May 2009 - Beijing China

I posted some photos earlier this week (out of sequence) that have inspired me to look back at our trip to China.
Boarding our river cruise.
Laundry Day
Signs

Arriving in Beijing

After visiting Tiananmen Square we walked over to the Forbidden City. There are no words to describe how beautiful this is.

The Forbidden City was the Chinese imperial palace from the Ming dynasty to the end of the Qing dynasty. It is located in the center of Beijing, China, and now houses the Palace Museum. For almost 500 years, it served as the home of emperors and their households, as well as the ceremonial and political center of Chinese government.
Requisite tourist photo! Standing outside the Hall of Supreme Harmony.

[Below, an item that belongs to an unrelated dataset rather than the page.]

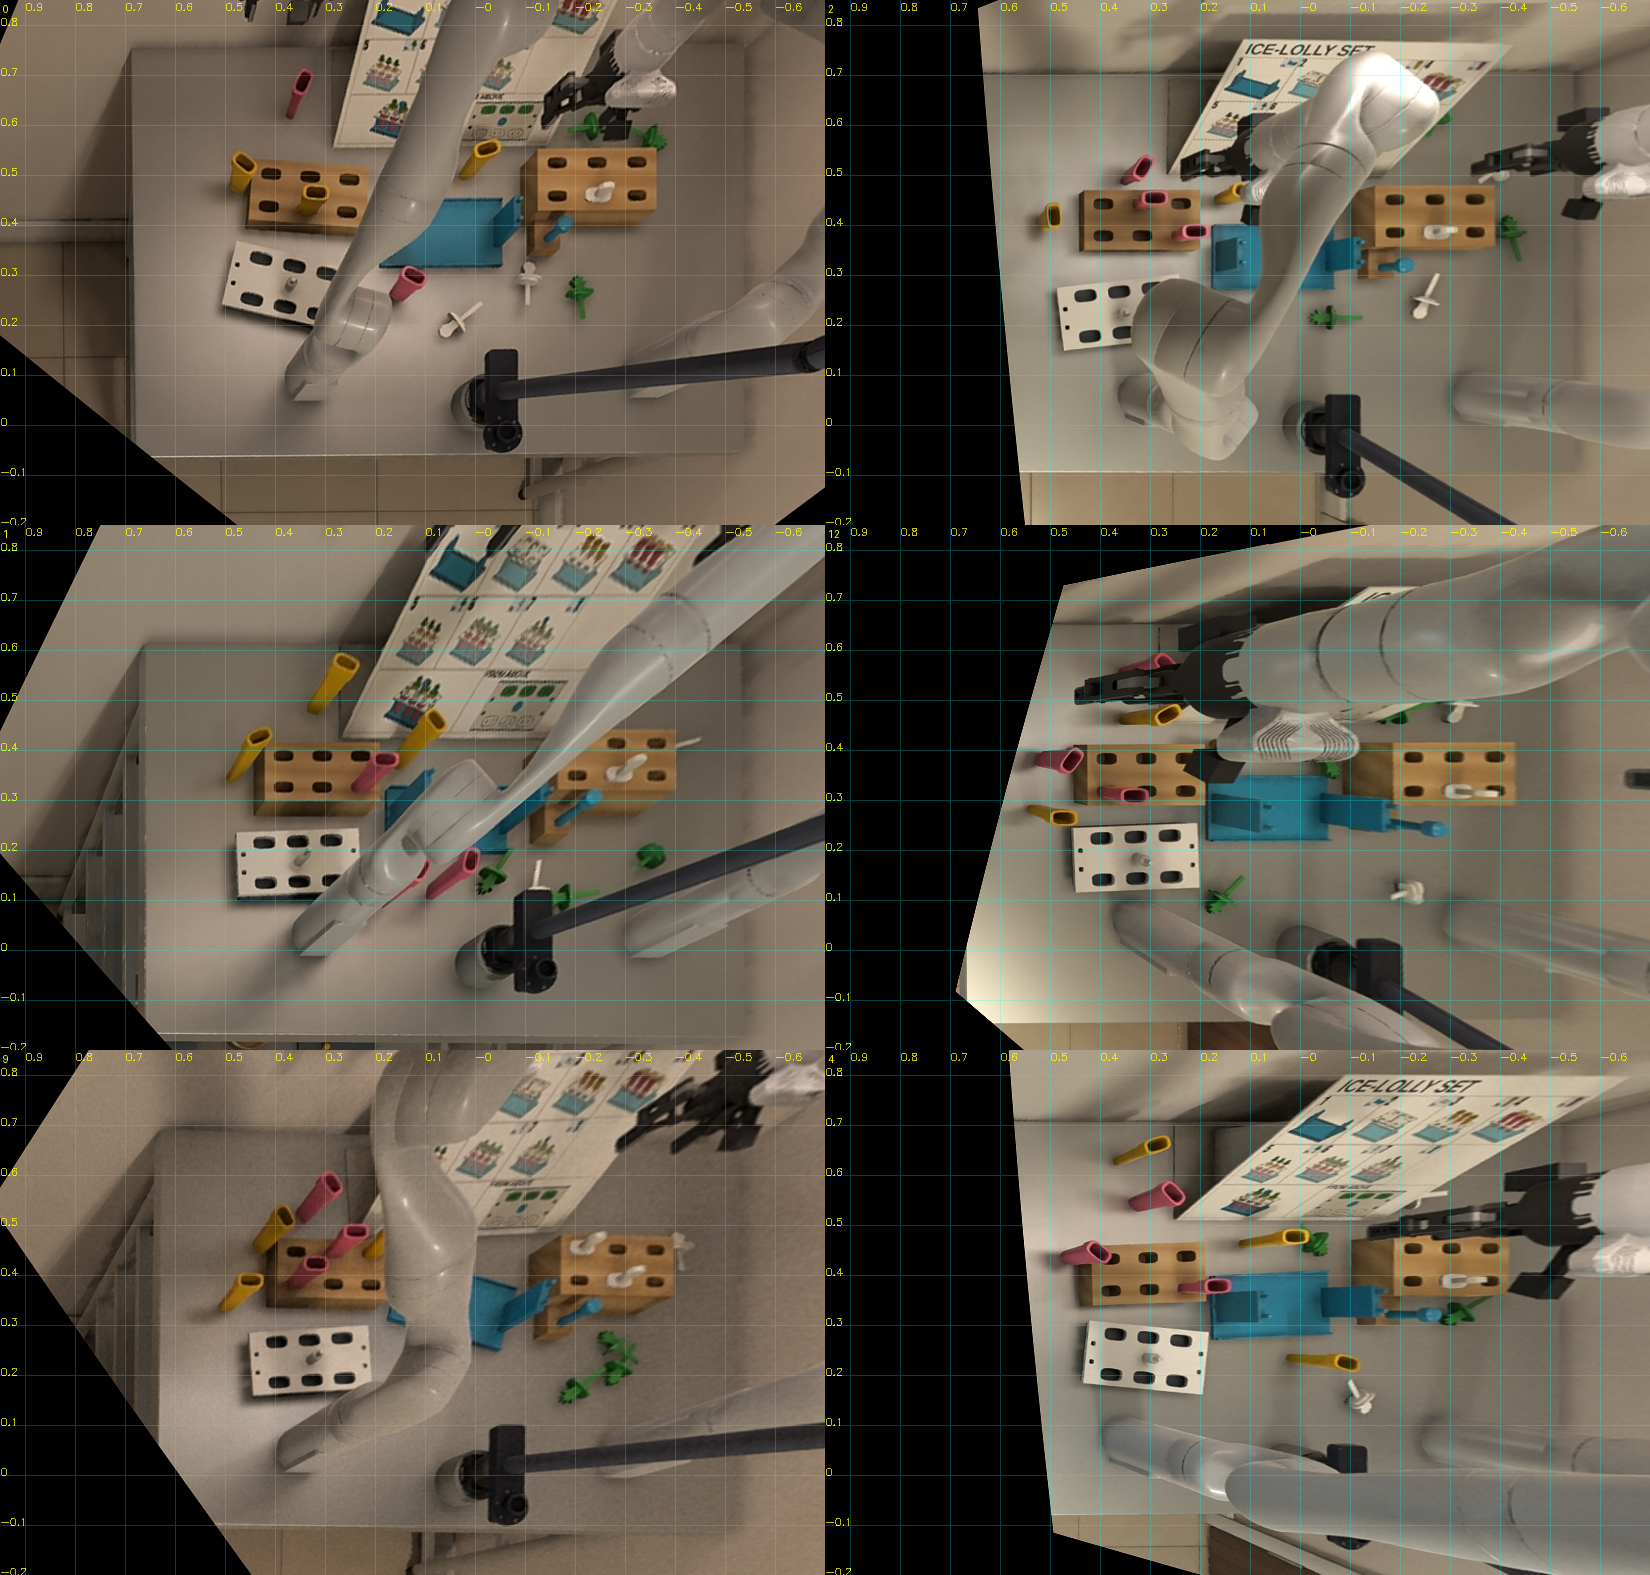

The Hall of Supreme Harmony is the largest, and rises some 30 metres (98 ft) above the level of the surrounding square. It is the ceremonial centre of imperial power, and the largest surviving wooden structure in China. It is nine bays wide and five bays deep, the numbers 9 and 5 being symbolically connected to the majesty of the Emperor.] Set into the ceiling at the centre of the hall is an intricate caisson decorated with a coiled dragon, from the mouth of which issues a chandelier-like set of metal balls, called the "Xuanyuan Mirror". In the Ming dynasty, the Emperor held court here to discuss affairs of state. During the Qing dynasty, as Emperors held court far more frequently, a less ceremonious location was used instead, and the Hall of Supreme Harmony was only used for ceremonial purposes, such as coronations, investitures, and imperial weddings.


Built in 1406 to 1420, the complex consists of 980 buildings and covers 72 ha (180 acres). The palace complex exemplifies traditional Chinese palatial architecture, and has influenced cultural and architectural developments in East Asia and elsewhere. The Forbidden City was declared a World Heritage Site in 1987, and is listed by UNESCO as the largest collection of preserved ancient wooden structures in the world.


Construction lasted 14 years and required more than a million workers. Material used include whole logs of precious Phoebe zhennan wood found in the jungles of south-western China, and large blocks of marble from quarries near Beijing. The floors of major halls were paved with "golden bricks", specially baked paving bricks from Suzhou.


Always food stands no matter where you are in the world!





People watching is the best!


The Forbidden City is a rectangle, measuring 961 metres (3,153 ft) from north to south and 753 metres (2,470 ft) from east to west. It consists of 980 surviving buildings with 8,886 bays of rooms; however this figure may not include various antechambers. Another common figure points to 9,999 rooms including antechambers; although this number is frequently cited, it is likely an oral tradition, and it is not supported by survey evidence. The Forbidden City was designed to be the centre of the ancient, walled city of Beijing. It is enclosed in a larger, walled area called the Imperial City. The Imperial City is, in turn, enclosed by the Inner City; to its south lies the Outer City.












Incredible details everywhere.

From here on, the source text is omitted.